Which areas are you allocating to currently? Where are the key opportunities to take advantage of?
Since the start of this year, we have been adding to the energy transition sector based partly on a view that the risk surrounding complete removal of US policy support was being overestimated. At the same time, companies in this space were trading, and continue to trade, at a discount relative to their history and relative to broader equity markets.
See also: Q&A with FGEN’s Mountney: ‘Energy transition requires a holistic approach’
Previously, renewables adoption was about displacing coal and while that story remains in tact, we are now also seeing growing global power demand in part driven by artificial intelligence, electrification and re-shoring. Historically, there have been periods in which the supply of renewable energy technology from China has overwhelmed the market, but with the current anti-involution measures there and rising protectionism elsewhere, we are seeing pockets of sustainable profit margins. Our thesis has so far been playing out and this has been additive to returns.
Where are the income opportunities?
In the energy transition sector, we are seeing attractive income opportunities from some of the clean utilities that have strong dividend pay out ratios and stable earnings profiles.
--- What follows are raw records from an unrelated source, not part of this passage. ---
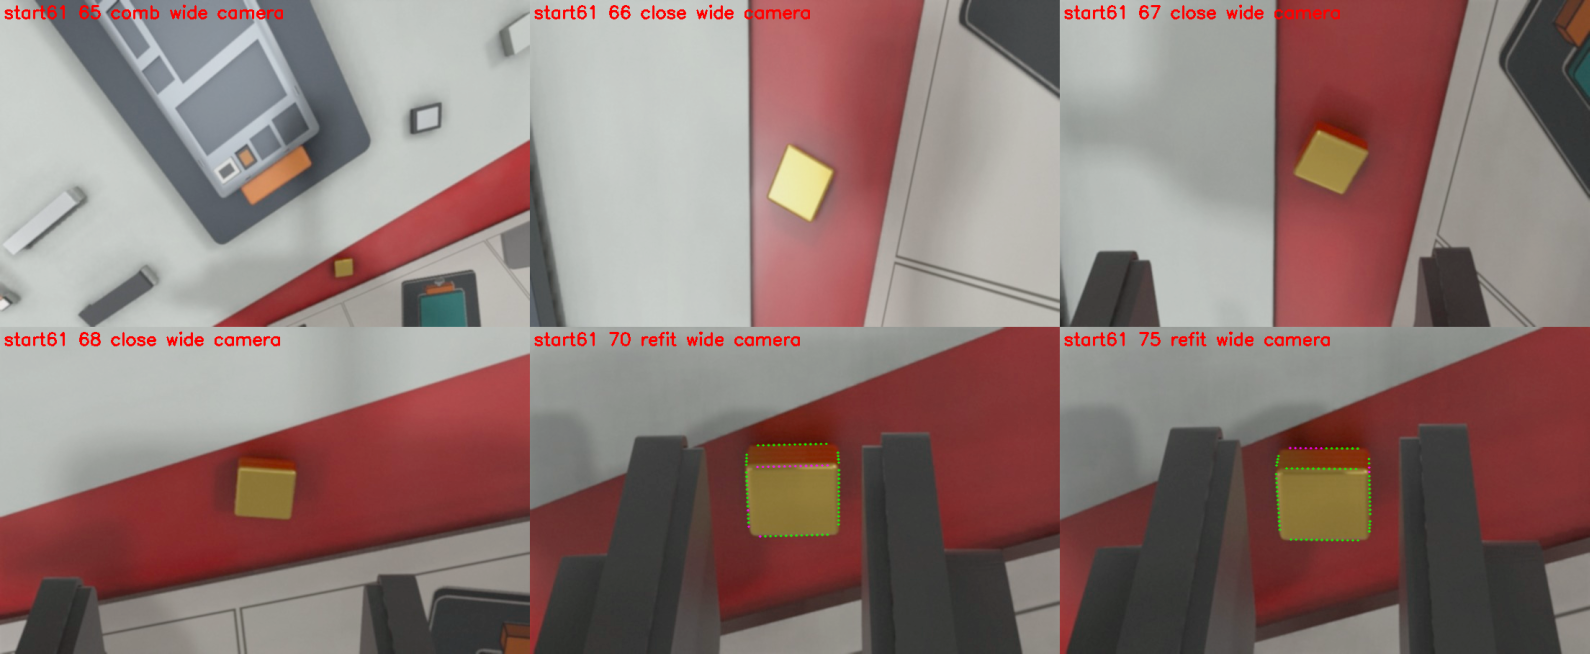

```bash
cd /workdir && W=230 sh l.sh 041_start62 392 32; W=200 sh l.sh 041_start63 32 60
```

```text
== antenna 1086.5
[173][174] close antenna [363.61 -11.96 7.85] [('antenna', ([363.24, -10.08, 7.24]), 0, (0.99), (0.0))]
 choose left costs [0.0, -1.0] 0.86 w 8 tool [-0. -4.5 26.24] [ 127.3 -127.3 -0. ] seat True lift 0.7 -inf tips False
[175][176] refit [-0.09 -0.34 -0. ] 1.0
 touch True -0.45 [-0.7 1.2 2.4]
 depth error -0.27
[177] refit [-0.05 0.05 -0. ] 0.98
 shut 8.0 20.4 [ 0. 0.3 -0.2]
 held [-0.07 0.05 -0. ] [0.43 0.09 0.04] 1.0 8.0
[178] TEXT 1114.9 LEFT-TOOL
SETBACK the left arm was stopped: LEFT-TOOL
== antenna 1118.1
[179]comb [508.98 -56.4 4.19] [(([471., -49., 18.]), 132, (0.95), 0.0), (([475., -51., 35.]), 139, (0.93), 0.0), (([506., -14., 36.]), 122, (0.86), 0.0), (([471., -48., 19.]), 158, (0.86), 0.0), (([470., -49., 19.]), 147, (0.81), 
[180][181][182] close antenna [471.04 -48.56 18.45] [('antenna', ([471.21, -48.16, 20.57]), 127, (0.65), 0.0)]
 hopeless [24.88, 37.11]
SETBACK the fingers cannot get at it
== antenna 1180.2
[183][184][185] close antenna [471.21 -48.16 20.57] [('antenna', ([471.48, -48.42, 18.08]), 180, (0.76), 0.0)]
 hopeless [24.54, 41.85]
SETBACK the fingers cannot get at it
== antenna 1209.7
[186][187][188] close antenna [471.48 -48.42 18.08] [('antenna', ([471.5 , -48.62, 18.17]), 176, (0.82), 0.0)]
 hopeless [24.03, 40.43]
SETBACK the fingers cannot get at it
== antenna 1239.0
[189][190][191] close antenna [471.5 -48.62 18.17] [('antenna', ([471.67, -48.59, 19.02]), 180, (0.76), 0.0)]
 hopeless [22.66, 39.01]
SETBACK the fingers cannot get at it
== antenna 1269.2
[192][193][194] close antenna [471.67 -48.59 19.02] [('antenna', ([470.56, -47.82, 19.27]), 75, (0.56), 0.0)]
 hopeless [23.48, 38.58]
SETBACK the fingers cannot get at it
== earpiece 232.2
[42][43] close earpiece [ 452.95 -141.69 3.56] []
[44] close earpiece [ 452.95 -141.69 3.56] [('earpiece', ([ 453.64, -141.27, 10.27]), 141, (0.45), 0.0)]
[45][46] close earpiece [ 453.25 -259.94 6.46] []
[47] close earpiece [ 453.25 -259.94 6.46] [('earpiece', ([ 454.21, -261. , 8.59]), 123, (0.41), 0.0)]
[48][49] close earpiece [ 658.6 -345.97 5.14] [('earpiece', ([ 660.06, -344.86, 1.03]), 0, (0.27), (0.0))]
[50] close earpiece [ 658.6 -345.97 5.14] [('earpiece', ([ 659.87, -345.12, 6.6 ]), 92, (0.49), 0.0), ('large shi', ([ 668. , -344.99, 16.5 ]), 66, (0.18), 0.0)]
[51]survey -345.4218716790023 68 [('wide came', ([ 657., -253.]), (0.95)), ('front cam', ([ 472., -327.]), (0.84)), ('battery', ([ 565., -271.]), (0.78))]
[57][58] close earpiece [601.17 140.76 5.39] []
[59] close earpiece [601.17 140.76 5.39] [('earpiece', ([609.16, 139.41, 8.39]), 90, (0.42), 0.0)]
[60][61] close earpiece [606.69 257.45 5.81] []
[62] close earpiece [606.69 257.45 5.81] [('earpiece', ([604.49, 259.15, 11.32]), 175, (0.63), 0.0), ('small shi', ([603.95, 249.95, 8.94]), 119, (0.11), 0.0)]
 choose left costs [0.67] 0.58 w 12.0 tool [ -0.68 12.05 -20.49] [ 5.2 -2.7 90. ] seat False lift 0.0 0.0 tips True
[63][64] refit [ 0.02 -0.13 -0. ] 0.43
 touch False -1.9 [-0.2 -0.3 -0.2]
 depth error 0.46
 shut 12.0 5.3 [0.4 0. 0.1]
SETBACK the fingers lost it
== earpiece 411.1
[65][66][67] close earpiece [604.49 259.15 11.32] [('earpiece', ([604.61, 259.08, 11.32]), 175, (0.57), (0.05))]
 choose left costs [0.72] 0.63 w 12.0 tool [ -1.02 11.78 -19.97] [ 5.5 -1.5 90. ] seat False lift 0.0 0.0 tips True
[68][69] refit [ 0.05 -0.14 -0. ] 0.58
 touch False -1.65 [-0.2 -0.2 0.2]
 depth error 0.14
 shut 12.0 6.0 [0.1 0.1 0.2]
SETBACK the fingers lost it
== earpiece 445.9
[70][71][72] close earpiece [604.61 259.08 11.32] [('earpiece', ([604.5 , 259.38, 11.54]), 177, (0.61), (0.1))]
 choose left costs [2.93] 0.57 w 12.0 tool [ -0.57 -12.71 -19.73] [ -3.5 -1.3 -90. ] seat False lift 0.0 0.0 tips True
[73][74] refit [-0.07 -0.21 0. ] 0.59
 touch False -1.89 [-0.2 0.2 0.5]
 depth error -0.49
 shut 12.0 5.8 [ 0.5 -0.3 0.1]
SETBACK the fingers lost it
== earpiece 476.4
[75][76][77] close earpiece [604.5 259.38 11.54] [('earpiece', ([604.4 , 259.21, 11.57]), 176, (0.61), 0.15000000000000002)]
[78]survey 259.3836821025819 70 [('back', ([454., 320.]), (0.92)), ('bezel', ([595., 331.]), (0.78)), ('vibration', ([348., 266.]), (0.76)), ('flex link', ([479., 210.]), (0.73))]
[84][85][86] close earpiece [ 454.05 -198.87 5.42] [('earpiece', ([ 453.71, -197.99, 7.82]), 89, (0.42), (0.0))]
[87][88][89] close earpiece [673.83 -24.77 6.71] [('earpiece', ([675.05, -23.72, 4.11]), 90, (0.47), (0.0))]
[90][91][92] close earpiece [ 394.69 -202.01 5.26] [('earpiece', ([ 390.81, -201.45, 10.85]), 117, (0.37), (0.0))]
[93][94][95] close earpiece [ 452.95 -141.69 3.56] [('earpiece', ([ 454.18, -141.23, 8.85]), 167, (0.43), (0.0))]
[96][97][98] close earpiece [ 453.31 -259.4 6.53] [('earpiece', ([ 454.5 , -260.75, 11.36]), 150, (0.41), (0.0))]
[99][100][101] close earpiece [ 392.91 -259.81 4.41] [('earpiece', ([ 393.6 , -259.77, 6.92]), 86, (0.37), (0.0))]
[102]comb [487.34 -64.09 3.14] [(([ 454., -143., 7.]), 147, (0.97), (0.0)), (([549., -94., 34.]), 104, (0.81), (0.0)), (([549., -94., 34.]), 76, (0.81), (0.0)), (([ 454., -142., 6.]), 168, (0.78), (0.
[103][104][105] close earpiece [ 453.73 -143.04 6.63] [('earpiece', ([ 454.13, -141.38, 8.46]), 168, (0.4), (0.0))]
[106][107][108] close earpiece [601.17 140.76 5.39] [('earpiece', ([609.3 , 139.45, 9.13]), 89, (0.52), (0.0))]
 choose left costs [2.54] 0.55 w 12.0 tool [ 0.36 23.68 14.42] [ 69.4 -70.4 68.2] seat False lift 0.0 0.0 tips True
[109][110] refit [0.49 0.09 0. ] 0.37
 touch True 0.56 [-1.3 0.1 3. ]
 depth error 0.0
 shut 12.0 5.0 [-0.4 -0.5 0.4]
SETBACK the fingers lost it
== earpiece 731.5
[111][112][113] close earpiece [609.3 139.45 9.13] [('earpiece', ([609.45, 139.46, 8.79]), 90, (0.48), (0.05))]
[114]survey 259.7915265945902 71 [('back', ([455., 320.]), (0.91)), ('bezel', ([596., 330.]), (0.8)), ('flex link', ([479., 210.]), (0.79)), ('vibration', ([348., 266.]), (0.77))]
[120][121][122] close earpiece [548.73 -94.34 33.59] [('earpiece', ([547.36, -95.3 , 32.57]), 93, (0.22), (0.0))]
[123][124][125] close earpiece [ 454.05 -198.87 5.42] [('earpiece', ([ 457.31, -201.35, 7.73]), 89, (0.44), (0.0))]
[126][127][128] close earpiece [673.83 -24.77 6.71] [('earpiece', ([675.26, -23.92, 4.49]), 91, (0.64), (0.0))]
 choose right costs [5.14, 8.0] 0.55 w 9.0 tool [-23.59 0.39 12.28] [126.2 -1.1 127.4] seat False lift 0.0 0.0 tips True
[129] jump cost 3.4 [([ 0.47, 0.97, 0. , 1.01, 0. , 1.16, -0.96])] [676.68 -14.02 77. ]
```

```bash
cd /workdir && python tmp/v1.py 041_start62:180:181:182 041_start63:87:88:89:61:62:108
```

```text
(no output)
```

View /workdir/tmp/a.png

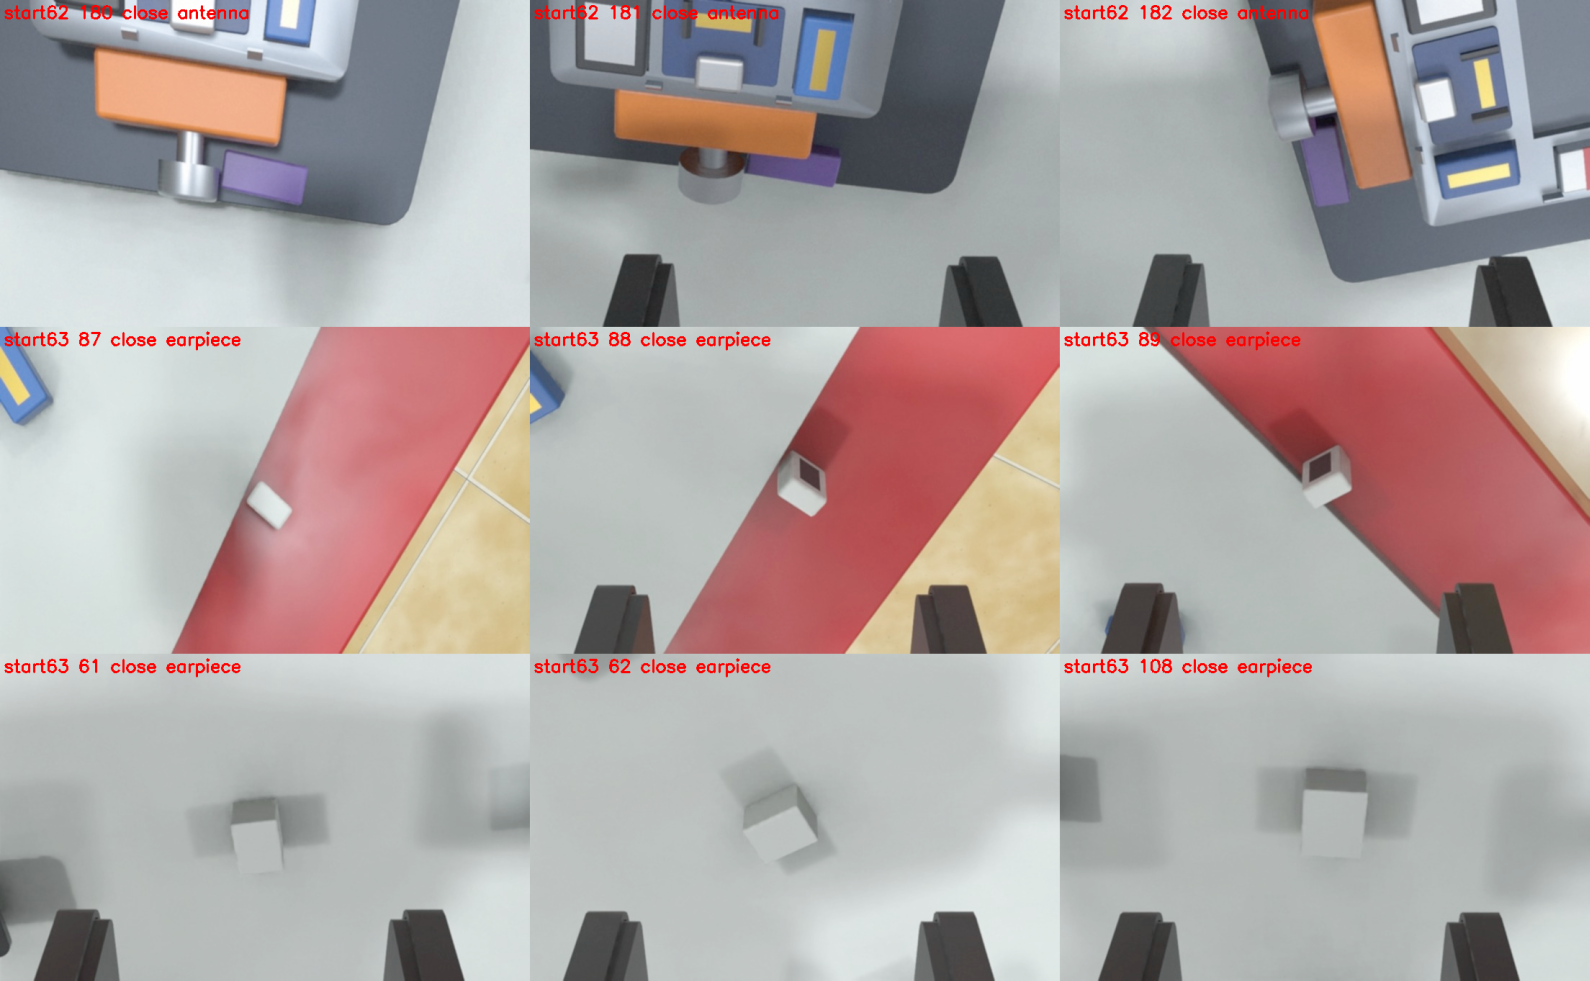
In the conventional energy space, we have added to the integrated oil and gas companies, mainly as we see them best placed to weather our base case of subdued oil prices, but also because they are amongst the best dividend payers. In the mining space, we generate most income from the diversified mining companies, which are companies that generate revenues from producing a range of mined commodities.
What have been your best performing assets over the past year and why?
Our best performing positions over the past year have included some renewables names which have benefitted from greater clarity around US policy support. We have also seen strong performance from some storage names seen as beneficiaries of spending on artificial intelligence infrastructure. In the mining space, a number of our precious metals companies have also performed exceptionally well, on the back of a rally in gold and silver prices and easing cost inflation.
What has been the most challenging time of your career as a portfolio manager?
I’d say the most challenging times have been during unprecedented events which, due to the improbability principle, happen on a relatively regular basis. During my time as a research analyst and then portfolio manager, arguably the most notable of these have included the global financial crisis, the Covid pandemic and Russia’s invasion of Ukraine. These times of market panic have meant long hours, having to make decisions quickly and definitively and having to trust in our process.
Ultimately, these times have also been the times in which I have learnt the most.
What’s your outlook for mining and energy companies over the next five years?
We think the case for mining and energy remains compelling, given attractive valuations, the outlook for inflation, rising global demand for power, and the accelerating energy transition. We expect securing energy, and critical minerals supply to remain a key theme for governments and become a bigger theme for markets. Geopolitical risk sadly appears to have taken a structural step up, so the diversification qualities of these sectors are ever more appealing. Meanwhile, over the next five years, we see commodity supply as generally being constrained, supporting prices.
Of our three sectors, in the near-term we are most positive on the energy transition names given the supportive drivers I mentioned earlier. We’re more cautious on the conventional energy sector. While it’s the cheapest from a valuation perspective, our top-down research suggests oil supply is set to outpace demand over the next 12 months. Meanwhile, while the current weakness in China’s economy remains a headwind for the mining sector in the short-term, we see bright spots in sub-sectors like copper and precious metals, where long-term demand dynamics remain powerful.